Estar endividado, portanto, não é algo necessariamente preocupante, desde que, é claro, o consumidor tenha condições de manter o pagamento do principal e dos juros em dia, sem comprometer suas despesas de primeira necessidade. Além disto, não faz sentido chamar de endividamento pagamentos recorrentes como aluguel, contas de água, energia elétrica e gastos com transporte e supermercado, muitas vezes, por sinal, realizados com o cartão de crédito.
Para avaliar a capacidade de pagamento das famílias, o Banco Central acompanha a evolução do endividamento em relação à renda e do comprometimento da renda com o pagamento de dívidas.
Como mostra o gráfico 2, após atingirem os maiores valores da série em 2012, resultado de um longo período de expansão do mercado de crédito, tanto o endividamento como o comprometimento de renda – desconsiderando, aqui, o crédito habitacional – registraram queda a partir de então, mantendo-se relativamente estáveis de 2017 em diante.
A evolução se deve tanto a um comportamento conservador por parte dos bancos que, ante o aumento do nível de endividamento e inadimplência, tornaram-se mais criteriosos na concessão dos empréstimos, quanto dos consumidores, que, especialmente durante a crise, cortaram gastos e evitaram novas dívidas.
A Peic da CNC também estima a proporção de famílias endividadas por parcela de renda comprometida com o pagamento de dívidas.
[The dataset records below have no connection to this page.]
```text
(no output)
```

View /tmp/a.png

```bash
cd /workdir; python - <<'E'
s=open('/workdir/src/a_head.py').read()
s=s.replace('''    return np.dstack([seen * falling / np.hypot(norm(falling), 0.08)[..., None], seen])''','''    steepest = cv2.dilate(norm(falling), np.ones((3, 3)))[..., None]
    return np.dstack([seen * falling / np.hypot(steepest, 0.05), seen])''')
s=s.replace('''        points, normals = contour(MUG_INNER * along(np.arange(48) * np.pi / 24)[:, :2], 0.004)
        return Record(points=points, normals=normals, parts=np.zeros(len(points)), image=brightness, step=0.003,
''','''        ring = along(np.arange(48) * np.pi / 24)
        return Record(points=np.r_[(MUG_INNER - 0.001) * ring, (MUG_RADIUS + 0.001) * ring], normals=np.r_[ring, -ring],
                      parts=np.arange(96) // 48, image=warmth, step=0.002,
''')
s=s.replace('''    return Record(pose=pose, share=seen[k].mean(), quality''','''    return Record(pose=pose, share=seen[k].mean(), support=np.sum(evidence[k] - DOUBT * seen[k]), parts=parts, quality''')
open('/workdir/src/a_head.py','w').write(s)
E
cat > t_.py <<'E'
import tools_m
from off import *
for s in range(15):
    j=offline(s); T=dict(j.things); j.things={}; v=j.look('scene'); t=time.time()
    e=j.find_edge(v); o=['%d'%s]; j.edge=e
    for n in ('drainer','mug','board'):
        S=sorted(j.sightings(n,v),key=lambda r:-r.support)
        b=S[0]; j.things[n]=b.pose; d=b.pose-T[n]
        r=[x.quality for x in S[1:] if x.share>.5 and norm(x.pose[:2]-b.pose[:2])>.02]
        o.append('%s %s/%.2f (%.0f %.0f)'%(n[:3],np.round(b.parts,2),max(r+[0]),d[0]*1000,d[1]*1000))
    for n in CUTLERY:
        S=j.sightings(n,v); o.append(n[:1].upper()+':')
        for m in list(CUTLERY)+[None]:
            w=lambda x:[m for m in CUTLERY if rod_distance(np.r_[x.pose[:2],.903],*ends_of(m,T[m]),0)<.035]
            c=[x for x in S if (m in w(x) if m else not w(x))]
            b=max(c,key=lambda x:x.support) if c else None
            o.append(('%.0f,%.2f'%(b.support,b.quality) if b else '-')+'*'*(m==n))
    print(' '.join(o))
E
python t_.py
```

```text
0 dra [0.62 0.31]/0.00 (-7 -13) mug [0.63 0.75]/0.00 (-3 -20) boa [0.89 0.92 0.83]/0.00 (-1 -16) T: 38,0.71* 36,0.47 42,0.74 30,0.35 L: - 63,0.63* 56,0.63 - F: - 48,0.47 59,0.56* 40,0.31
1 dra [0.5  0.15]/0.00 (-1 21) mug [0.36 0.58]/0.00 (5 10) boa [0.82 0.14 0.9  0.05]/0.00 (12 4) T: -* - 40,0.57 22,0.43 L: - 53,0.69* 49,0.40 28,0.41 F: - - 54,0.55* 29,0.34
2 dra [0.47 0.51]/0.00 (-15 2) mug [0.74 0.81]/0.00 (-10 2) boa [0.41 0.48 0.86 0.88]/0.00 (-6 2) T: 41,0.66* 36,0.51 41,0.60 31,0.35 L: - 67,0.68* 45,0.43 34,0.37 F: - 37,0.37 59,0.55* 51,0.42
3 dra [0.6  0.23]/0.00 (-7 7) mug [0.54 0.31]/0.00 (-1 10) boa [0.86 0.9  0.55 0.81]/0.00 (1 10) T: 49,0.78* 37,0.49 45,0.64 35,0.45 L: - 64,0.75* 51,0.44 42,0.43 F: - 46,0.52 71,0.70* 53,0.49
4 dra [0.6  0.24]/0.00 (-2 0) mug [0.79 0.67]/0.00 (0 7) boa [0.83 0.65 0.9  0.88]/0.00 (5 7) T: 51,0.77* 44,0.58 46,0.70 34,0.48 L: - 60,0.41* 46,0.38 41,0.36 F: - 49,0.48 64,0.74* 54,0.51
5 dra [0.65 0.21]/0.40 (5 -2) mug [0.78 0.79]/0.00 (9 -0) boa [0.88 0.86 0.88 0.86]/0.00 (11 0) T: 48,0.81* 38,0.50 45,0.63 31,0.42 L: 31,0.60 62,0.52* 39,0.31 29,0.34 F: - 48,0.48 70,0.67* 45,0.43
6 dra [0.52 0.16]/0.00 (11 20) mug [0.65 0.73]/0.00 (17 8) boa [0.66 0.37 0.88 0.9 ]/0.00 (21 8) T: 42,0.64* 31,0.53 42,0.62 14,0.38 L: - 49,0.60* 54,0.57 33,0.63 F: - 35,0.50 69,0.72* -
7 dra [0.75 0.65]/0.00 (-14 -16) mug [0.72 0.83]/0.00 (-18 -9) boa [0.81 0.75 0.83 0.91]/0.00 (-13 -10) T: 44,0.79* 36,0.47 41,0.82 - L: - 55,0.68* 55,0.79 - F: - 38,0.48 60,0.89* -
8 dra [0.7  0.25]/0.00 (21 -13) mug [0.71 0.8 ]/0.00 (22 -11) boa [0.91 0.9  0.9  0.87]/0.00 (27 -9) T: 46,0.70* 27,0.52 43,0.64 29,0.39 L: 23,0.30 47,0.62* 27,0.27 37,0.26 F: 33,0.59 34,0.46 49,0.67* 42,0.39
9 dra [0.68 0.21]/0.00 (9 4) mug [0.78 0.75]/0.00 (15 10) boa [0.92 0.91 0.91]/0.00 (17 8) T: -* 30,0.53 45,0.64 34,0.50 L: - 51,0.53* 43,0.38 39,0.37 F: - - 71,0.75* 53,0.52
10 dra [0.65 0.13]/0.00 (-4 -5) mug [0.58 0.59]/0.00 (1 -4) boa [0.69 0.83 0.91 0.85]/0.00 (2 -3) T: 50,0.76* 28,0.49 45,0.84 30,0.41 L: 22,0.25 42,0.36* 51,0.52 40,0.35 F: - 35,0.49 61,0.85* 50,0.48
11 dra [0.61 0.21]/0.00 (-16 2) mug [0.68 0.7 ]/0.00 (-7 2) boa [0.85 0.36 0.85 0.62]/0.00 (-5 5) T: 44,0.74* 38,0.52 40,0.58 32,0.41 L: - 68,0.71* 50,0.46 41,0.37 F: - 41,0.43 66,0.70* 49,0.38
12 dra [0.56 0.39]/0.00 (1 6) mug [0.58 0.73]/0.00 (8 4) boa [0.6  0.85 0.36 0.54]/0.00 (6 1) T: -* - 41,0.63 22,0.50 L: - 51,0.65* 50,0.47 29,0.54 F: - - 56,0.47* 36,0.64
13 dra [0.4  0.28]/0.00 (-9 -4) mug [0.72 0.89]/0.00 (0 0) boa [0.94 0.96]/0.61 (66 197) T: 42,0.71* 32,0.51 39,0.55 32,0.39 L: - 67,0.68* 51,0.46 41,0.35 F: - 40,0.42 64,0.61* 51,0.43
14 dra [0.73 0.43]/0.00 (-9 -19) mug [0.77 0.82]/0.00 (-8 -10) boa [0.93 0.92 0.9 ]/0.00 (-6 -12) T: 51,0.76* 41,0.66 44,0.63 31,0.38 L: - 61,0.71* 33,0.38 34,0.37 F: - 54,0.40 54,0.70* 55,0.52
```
Em julho, 20,5% das famílias endividadas comprometiam mais de 50% da renda com dívidas, proporção que chegou ao pico de 26,3% em janeiro de 2016.
Já inadimplência diz respeito a contas atrasadas, sejam elas financeiras – empréstimos bancários – ou não financeiras – contas de consumo, por exemplo. Contudo, é preciso diferenciar os indicadores que medem o valor total das contas em atraso dos que medem o número de famílias com contas em atraso.
Além disto, é o período de atraso que define o cliente como inadimplente. Nas estatísticas do BC – que consideram os ativos do Sistema Financeiro Nacional –, são considerados na taxa de inadimplência os atrasos superiores a 90 dias. Conforme mostra o gráfico 3, a inadimplência das operações de crédito com recursos livres para pessoas físicas, depois de atingir 6,3% no auge da crise recente, passou a cair com a recuperação da economia e do mercado de trabalho, chegando a 5% em julho deste ano.
A taxa de inadimplência PF total – quando também são considerados os recursos direcionados –, por sua vez, passou de 4,3% para 3,5% no mesmo período.
O recorde de inadimplência das pessoas físicas na série do BC foi registrado em 2012, quando a taxa com recursos livres atingiu 7,2% e a taxa total, 5,5%.
Vale ressaltar que os indicadores são calculados, neste caso, com base nas informações de valores de empréstimos enviadas pelas instituições financeiras que fazem parte do Sistema Financeiro Nacional, e não baseados em pesquisa amostral.
A Boa Vista SCPC, por sua vez, mede os registros de inadimplência dos consumidores a partir da quantidade de novos registros de dívidas vencidas e não pagas informados pelas empresas credoras.
Considerando esta metodologia, a inadimplência do consumidor caiu 4,0% no acumulado em 12 meses (agosto de 2017 até julho de 2018 em relação aos 12 meses antecedentes). Conforme apontado no gráfico 4, há uma correlação bastante forte entre a evolução do indicador da Boa Vista SCPC e a taxa de inadimplência apurada pelo Banco Central.
Já outros indicadores buscam medir o número de consumidores e famílias com contas em atraso. É o caso, novamente, da Peic da CNC, segundo a qual a proporção das famílias nesta situação era de quase 24% em julho, conforme mostra o gráfico 1 – o maior valor da série (29,1%) foi registrado em janeiro de 2010.
Neste caso, se, de um mês para outro, uma família pagou quase todas as dívidas atrasadas menos uma, ela continuará sendo considerada no grupo das famílias com contas em atraso, ainda que o valor das contas atrasadas e a parcela da renda comprometida com dívidas tenham recuado. Não há como negar, no entanto, que a situação financeira desta família melhorou no período.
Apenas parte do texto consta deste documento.